Confusedgrownup · 18/02/2024 17:48

Afternoon All,

I have recently found out that my bf is on a page on FB on a different profile to donate his sperm. From what I can see this is done by AI, but I still feel weird about it. I don't really know what I feel tbf, I get he is "trying" to help people out, but there are official channels to go through and protocols in place for a reason.
Some of the guys on the page are seedy as f**k and want to donate PI, which makes me think they are just wanting to get their rocks off.
If he donates and the woman gets pregnant, what are the chances that the woman is then later down the line want something from him. I have questions I don't know how to ask.
Apart from this the communication with us is the best I've ever had in a relationship, even if he knows I'm not going to like the answer he tells me. I haven't told him I know about this yet, he was asleep when I went through his phone. Our relationship is no where near perfect, but for the most part we are great together. I feel like this is a breach of my trust, but is it any of my business what he does with his sperm if he isn't sleeping with these people?

Sorry for the rant, don't really know who to ask about this.

Thank you

OP posts:
Ofcourseshecan · 18/02/2024 17:57

Why doesn’t he donate through the NHS? Why get involved with dodgy unregulated online donation?

Daleksatemyshed · 18/02/2024 18:01

If you feel the need to go through his phone then communication isn't as good as you say.
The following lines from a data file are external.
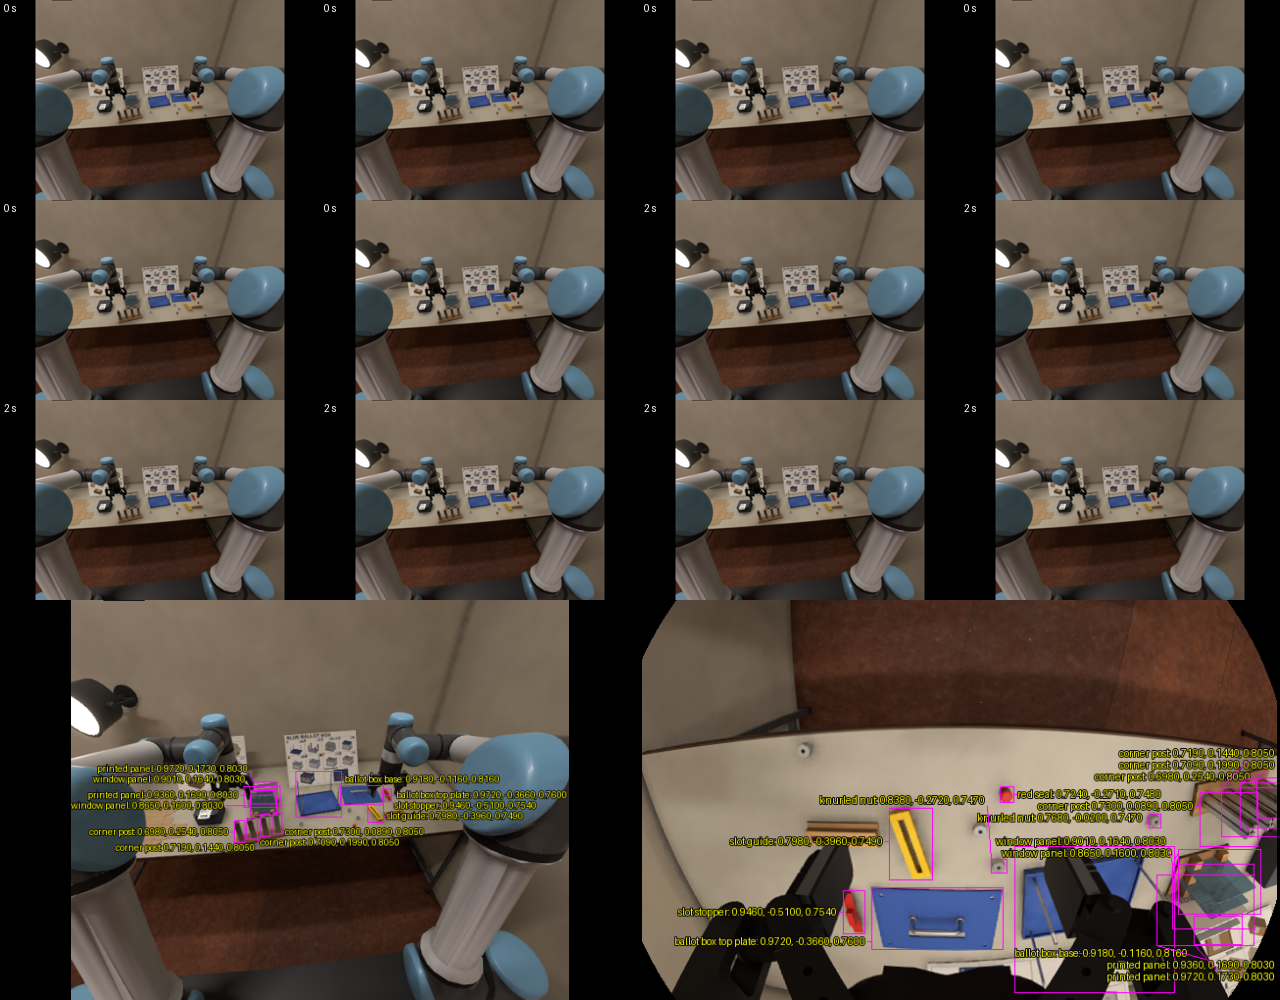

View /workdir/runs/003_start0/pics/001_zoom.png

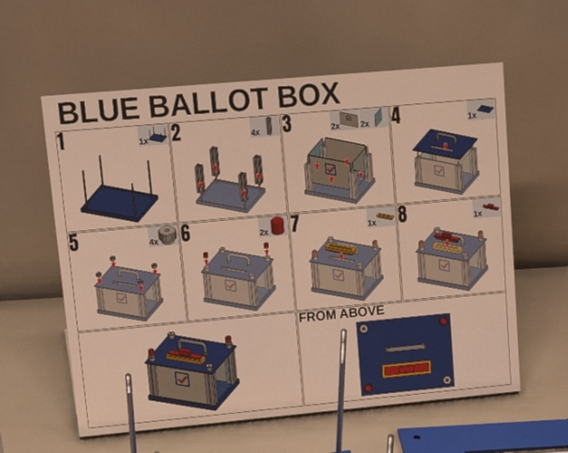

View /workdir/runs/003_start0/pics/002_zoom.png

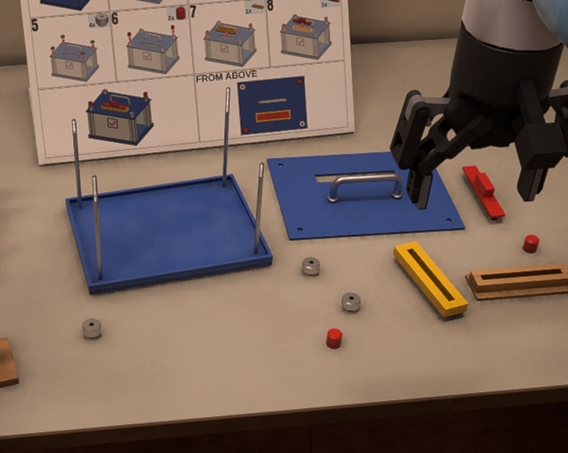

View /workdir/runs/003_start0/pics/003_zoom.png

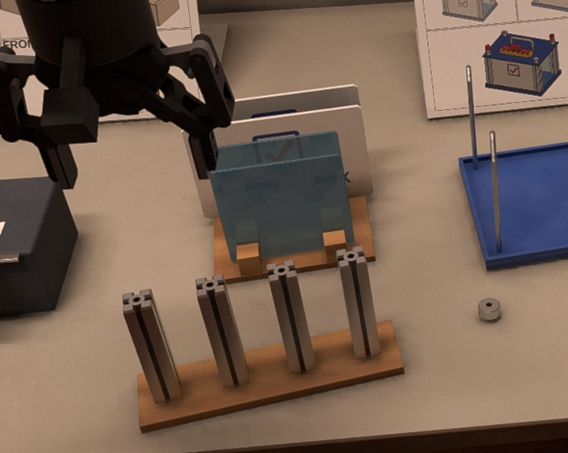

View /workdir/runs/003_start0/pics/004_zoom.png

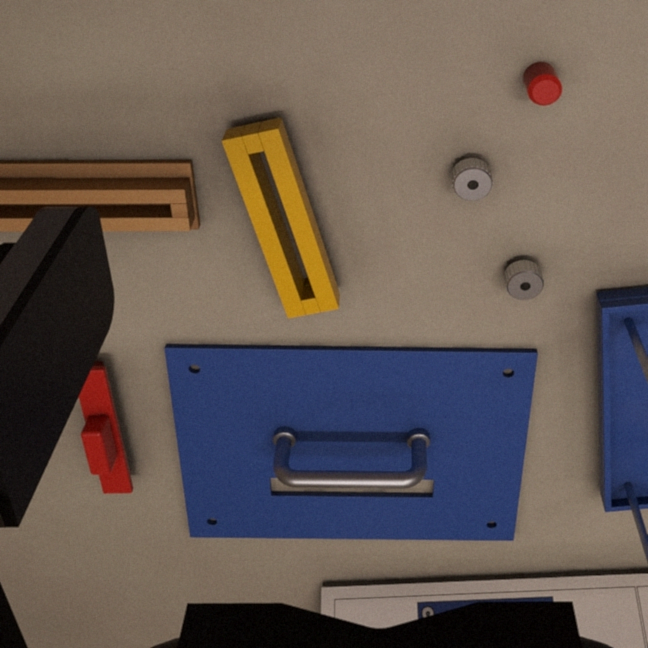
You used to be able to be an anonymous sperm donor but now any DC can come looking for you n later years- has he thought about that?

Confusedgrownup · 18/02/2024 18:14

Ofcourseshecan · 18/02/2024 17:57

Why doesn’t he donate through the NHS? Why get involved with dodgy unregulated online donation?

I don't know, as I mentioned I haven't spoken to him yet.

OP posts:
Confusedgrownup · 18/02/2024 18:16

Daleksatemyshed · 18/02/2024 18:01

If you feel the need to go through his phone then communication isn't as good as you say. You used to be able to be an anonymous sperm donor but now any DC can come looking for you n later years- has he thought about that?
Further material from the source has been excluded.